Engaging in Risky Activities

Ask the Rov: What types of dangers am I obligated to avoid and what risks may I take?

By Rabbi Chaim Hillel Raskin, Rov of Anash in Petach Tikvah.

The Torah cautions us to be exceedingly careful to guard our life and to avoid and remove any potentially fatal elements. Additionally, Chazal forbade many activities that can be fatal – such as drinking water that might be contaminated, walking next to a shaky wall, or crossing a shaky bridge – and transgressing warrants makas mardus. One may not rely on a miracle since the person’s merits will be reexamined and even if he deserves, it will reduce his merits.

How risky is considered dangerous? Is it forbidden to engage in any activity that can be fatal?

On the one hand, Halacha requires concern for even a remote danger to life, ignoring the standard measuring sticks of majority, status quo, and great doubt (rov, chazaka, and sefek sefeika). On the other hand, we don’t find a prohibition to drive a car, for example, although people do die from accidents.

One yardstick for minimal danger is how the masses view it. The Gemara teaches that if people commonly ignore the remote danger involved with a specific activity (dashu bo rabim), others may follow suit and rely on Hashem’s protection. Rav Shlomo Zalman Auerbach applied a similar criterion to what danger warrants chilul Shabbos—something that people view as dangerous.
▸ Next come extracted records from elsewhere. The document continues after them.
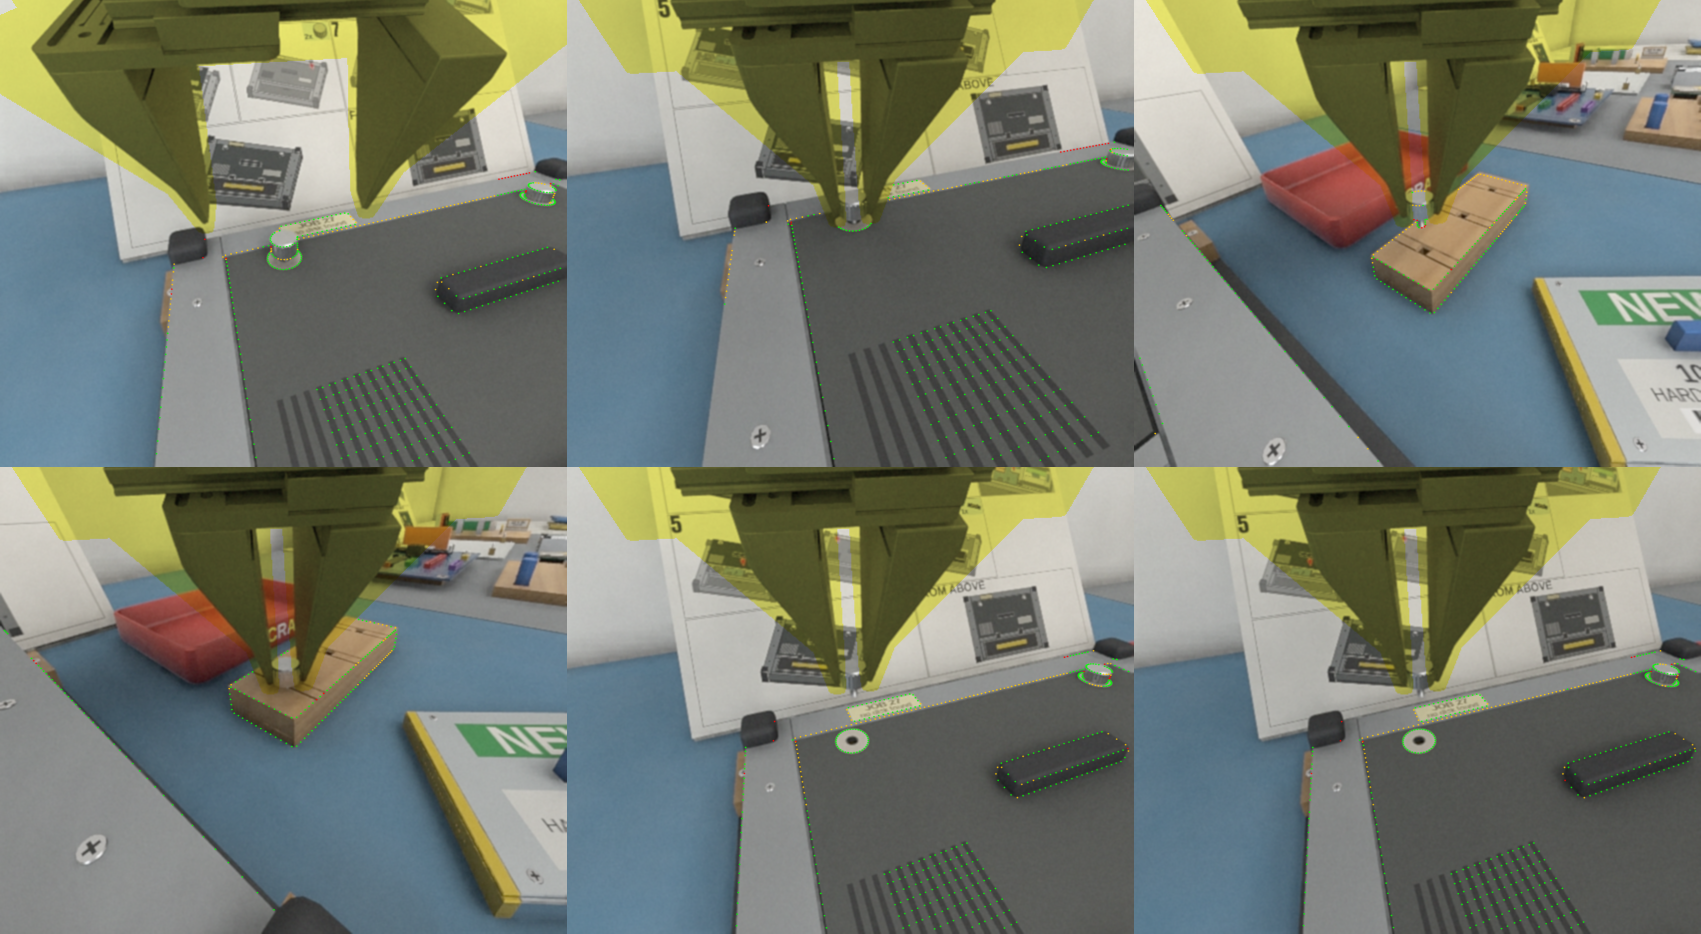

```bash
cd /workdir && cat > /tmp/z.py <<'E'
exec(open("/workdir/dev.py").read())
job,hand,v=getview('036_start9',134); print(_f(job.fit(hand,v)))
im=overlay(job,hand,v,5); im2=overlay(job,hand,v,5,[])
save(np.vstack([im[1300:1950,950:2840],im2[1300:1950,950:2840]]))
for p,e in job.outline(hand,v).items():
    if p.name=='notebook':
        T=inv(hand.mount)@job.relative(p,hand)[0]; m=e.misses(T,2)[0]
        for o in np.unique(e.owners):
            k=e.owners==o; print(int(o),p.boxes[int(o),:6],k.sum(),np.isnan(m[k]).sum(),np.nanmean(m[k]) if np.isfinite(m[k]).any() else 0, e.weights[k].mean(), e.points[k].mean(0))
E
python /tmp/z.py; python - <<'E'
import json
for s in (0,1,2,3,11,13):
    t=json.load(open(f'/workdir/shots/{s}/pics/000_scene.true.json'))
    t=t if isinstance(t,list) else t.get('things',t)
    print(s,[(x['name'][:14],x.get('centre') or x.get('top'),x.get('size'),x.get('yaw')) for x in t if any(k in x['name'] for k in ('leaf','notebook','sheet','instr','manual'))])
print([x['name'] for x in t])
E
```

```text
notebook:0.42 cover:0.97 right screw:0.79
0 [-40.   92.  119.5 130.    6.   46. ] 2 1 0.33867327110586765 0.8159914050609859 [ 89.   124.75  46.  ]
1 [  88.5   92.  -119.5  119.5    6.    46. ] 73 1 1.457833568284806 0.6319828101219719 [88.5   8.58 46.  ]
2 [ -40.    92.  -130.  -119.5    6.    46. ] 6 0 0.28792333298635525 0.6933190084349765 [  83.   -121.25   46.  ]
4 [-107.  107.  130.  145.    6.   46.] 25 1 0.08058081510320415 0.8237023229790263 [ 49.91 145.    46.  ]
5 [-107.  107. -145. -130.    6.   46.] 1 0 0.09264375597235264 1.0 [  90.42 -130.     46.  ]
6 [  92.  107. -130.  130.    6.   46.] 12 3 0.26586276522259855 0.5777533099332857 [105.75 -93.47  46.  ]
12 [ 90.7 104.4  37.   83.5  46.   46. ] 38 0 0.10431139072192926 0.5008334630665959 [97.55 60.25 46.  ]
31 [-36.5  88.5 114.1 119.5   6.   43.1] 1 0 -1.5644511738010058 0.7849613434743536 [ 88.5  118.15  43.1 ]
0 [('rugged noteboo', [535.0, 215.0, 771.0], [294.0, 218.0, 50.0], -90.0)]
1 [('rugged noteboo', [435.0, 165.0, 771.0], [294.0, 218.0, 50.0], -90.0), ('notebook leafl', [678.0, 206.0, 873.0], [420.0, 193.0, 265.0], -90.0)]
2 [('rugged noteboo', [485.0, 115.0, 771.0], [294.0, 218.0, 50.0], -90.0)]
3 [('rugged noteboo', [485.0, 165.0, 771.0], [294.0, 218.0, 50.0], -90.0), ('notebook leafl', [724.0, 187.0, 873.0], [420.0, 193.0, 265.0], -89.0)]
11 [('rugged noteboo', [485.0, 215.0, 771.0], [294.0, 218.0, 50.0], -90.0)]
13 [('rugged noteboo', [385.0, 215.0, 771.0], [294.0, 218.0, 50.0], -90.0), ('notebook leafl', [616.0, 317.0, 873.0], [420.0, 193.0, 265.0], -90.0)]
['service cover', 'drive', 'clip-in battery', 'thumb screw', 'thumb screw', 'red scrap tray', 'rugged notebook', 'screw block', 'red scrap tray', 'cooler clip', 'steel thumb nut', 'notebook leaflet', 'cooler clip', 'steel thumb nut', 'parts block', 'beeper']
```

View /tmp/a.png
We recite hagomel after arriving safely from a voyage, but why may one travel in a dangerous manner to begin with? Acharonim explain that the trip is considered safe, as the danger is irregular. Furthermore, there is no specific risky moment rather the length of the entire trip together accumulates to a slight risk of danger. In addition, special allowance is given for tasks required for normal living, such as business trips and certain risks taken by laborers.

When measuring risk, it is important to keep in mind that an otherwise safe food or activity can be dangerous in a certain amount or quantity, and up to that point it isn’t dangerous. For example, eating a limited amount of unhealthy food is not considered “dangerous,” but at a point, it can be.

Koheles says, “One who observes a mitzva will know no evil.” Yet, it is difficult to determine which dangers are included in this allowance – as Chazal prohibit passing through raging waters to meet his Rav – and some limit the protection to one who thinks purely about the mitzva with no ulterior motives.

The Mishna teaches that one mustn’t interrupt Shmoneh Esrei when a snake is wrapped around one’s heel, since the majority of snakes don’t kill. Whenever the danger is remote, one may rely on the mitzva protection. Likewise, poskim say that Tehillim’s statement “Hashem guards the fools,” which is applied by poskim to different kinds of dangers, can only be relied upon in situations of remote risk.

All the above is from the individual’s standpoint, however, community leaders are required to exercise an extra level of precaution since they are responsible for the community as a whole, where the accumulative risk is higher.